Parameterization of canopy resistance for modeling the energy partitioning of a paddy rice field

Abstract

Models for predicting hourly canopy resistance (r_c) and latent heat flux (LET) based on the Penman–Monteith (PM) and bulk transfer methods are presented. The micrometeorological data and LET were observed during paddy rice-growing seasons in 2010 in Japan. One approach to model r_c was using an aerodynamic resistance (r_a) and climatic resistance (r^*), while another one was based on a relationship with solar radiation (SR). Nonlinear relationships between r_c and r^*, and between r_c and SR were found for different growing stages of the rice crop. The constructed r_c models were integrated to the PM and bulk transfer methods and compared with measured LET using a Bowen ratio–energy balance method.

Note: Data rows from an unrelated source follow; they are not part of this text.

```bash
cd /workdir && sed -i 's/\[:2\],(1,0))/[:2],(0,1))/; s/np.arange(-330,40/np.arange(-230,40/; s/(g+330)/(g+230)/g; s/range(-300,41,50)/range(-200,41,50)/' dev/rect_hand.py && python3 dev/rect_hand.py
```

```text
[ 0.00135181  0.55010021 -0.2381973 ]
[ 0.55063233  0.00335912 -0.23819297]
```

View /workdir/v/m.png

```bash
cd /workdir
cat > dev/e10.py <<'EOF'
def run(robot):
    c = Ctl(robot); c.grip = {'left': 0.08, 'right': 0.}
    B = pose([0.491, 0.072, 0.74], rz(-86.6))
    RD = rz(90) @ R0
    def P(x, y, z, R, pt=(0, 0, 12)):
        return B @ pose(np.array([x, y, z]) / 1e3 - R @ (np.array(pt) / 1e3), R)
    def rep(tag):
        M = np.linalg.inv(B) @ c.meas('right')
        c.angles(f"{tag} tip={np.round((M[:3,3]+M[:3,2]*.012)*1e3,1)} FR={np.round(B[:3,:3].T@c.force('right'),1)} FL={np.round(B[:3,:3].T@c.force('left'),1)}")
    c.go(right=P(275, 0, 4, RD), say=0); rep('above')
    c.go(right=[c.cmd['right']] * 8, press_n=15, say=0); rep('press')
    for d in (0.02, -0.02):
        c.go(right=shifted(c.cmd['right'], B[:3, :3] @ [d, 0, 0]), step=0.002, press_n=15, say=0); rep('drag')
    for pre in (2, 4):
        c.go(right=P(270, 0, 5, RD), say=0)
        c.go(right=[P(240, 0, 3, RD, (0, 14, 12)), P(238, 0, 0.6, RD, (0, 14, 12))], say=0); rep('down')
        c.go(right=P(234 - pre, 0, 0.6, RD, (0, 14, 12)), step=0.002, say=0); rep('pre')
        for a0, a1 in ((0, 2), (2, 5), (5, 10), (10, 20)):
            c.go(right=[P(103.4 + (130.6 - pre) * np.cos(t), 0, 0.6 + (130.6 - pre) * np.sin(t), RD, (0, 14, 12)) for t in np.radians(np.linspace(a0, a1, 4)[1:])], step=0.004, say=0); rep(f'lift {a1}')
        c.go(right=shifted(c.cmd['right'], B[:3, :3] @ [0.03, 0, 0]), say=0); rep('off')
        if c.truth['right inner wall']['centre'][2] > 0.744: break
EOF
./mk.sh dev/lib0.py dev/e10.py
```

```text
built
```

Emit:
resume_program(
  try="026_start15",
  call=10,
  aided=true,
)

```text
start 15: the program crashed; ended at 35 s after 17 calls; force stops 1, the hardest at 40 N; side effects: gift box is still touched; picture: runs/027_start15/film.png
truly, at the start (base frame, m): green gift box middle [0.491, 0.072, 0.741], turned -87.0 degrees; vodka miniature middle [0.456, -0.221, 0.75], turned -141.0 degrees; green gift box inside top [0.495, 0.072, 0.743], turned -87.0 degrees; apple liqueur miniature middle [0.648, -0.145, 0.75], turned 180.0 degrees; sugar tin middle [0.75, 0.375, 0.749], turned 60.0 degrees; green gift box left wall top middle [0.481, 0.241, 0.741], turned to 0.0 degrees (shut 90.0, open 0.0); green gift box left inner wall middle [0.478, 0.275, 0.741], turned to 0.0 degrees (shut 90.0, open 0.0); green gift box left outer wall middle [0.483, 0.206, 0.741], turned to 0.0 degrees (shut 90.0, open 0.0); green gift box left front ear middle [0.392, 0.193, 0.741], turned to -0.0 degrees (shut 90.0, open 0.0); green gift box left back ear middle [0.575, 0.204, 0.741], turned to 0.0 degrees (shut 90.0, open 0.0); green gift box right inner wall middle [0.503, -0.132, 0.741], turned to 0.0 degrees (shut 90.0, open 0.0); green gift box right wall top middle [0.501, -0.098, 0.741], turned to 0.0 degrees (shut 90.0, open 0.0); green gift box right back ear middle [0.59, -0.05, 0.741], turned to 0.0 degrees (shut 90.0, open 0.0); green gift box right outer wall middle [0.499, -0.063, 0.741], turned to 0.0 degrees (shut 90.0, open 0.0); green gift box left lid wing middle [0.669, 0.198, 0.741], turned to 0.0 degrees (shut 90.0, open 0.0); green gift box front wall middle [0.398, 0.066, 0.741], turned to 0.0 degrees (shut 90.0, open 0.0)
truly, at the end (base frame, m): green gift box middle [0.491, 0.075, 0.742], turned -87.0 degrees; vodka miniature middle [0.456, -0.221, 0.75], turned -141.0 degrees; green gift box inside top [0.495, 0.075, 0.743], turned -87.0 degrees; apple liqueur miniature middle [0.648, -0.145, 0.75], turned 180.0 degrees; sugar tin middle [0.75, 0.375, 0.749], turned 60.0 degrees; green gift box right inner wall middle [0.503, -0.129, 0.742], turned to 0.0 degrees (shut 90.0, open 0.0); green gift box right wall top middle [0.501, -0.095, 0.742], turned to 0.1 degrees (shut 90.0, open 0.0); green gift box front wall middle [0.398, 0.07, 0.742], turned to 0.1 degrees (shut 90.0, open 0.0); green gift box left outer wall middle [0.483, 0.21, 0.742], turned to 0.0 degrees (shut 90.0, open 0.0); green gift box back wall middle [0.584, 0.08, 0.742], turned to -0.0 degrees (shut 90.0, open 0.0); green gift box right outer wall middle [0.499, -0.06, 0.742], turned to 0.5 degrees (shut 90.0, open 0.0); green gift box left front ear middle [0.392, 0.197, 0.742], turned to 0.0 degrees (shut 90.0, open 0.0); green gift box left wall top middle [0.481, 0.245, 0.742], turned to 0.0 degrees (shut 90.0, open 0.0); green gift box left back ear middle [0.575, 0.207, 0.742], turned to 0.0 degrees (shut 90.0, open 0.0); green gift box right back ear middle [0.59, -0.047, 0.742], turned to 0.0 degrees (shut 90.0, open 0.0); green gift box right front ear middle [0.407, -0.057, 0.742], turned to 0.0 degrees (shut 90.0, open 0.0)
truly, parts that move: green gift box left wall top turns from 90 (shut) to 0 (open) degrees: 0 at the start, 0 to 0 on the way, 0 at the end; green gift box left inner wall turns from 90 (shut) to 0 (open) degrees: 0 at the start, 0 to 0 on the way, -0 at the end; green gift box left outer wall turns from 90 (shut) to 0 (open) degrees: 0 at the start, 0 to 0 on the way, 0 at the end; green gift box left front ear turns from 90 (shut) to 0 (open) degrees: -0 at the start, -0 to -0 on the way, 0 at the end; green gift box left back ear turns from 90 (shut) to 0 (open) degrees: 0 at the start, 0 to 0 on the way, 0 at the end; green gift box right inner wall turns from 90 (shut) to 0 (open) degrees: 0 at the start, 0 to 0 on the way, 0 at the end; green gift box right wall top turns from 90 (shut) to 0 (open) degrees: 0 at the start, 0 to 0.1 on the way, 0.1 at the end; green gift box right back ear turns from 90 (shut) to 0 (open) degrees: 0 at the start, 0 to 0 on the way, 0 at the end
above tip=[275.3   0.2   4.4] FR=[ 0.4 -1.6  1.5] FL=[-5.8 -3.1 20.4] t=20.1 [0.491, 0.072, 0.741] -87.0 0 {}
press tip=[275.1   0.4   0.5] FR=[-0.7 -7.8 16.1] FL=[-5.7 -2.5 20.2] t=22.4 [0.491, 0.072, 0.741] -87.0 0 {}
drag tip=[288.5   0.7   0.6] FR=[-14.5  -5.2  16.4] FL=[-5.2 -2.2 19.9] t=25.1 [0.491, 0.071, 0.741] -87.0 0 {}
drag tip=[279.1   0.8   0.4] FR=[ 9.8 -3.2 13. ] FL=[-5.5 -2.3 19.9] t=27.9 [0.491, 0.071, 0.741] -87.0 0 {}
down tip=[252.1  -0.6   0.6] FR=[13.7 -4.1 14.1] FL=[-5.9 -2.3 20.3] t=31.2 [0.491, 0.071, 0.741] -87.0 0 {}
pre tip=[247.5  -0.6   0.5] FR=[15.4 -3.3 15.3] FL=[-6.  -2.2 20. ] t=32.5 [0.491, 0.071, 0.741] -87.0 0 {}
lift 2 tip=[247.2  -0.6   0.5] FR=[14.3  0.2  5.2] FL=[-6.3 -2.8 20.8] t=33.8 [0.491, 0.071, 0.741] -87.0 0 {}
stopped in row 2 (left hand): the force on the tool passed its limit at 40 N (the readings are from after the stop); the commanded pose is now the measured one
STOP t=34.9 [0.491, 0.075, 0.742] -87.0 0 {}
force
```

The root mean square errors (RMSEs) were 155.2 and 170.5 W m⁻² for the bulk transfer method with r_c estimated using r^* and with a function of SR, respectively, while the RMSEs were 87.4 and 85.7 W m⁻² for the PM method with r_c estimated using r^* and SR, respectively. The r_c integrated PM equation provided better performance than the bulk transfer equation. The results also revealed that neglecting the effect of r_a on r_c did not yield a significant difference in predicting LET.